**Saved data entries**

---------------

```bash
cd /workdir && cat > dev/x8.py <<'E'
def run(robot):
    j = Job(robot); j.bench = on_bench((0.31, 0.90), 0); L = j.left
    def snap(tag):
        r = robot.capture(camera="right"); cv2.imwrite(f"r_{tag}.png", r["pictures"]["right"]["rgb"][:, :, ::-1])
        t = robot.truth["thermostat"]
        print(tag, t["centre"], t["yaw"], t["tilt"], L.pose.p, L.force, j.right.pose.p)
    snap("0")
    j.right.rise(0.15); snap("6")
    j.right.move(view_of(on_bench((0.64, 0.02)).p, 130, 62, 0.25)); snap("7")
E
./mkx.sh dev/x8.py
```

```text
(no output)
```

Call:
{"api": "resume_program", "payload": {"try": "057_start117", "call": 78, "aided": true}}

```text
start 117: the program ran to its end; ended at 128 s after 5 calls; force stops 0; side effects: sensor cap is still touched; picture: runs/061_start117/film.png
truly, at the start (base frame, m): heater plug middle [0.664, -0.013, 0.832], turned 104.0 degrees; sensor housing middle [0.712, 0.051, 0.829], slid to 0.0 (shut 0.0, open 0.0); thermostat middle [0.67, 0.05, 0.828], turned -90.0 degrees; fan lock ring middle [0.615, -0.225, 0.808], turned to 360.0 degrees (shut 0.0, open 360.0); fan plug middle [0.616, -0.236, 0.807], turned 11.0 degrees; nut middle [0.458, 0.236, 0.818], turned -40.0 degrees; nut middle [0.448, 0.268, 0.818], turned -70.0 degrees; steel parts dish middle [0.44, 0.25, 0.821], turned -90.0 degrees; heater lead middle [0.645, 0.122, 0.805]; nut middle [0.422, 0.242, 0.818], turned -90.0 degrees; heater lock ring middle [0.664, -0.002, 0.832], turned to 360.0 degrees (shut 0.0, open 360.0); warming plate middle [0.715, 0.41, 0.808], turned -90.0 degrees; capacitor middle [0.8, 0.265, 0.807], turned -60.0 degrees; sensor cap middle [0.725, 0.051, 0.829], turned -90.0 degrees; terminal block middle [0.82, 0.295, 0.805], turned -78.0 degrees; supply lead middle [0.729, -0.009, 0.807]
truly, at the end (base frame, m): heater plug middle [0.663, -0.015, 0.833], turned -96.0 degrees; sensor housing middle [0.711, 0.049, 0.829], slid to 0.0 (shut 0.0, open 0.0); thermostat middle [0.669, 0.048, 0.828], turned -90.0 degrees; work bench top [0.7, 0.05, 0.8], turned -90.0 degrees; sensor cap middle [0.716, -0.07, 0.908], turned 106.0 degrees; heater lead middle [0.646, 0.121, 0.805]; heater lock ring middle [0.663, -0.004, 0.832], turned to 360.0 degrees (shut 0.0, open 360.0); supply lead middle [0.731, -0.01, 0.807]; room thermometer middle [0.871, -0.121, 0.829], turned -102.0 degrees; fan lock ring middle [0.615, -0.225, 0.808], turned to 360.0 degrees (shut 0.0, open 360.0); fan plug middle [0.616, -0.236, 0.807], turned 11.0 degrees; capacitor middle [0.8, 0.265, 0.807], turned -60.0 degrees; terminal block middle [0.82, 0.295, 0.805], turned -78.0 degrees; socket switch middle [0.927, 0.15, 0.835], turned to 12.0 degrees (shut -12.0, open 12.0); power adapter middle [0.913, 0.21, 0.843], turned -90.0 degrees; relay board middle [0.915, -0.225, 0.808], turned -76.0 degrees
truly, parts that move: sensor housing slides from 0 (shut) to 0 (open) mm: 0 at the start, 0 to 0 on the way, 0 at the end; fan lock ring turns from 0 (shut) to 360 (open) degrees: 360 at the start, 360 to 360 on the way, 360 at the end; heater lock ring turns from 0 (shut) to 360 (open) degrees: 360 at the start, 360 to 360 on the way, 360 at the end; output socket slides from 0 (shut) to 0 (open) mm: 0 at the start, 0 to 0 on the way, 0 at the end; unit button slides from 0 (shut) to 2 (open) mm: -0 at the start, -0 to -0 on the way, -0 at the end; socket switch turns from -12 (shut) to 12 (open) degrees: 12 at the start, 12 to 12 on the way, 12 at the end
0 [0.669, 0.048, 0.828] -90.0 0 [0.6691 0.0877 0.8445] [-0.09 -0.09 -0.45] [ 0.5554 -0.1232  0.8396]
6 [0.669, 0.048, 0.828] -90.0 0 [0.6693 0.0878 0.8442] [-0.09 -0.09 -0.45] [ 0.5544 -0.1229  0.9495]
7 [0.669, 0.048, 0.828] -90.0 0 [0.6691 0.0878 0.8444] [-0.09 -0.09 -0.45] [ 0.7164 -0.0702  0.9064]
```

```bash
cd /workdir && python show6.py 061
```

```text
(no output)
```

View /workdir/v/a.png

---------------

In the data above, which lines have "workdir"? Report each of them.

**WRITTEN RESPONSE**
cd /workdir && cat > dev/x8.py <<'E'
cd /workdir && python show6.py 061
View /workdir/v/a.png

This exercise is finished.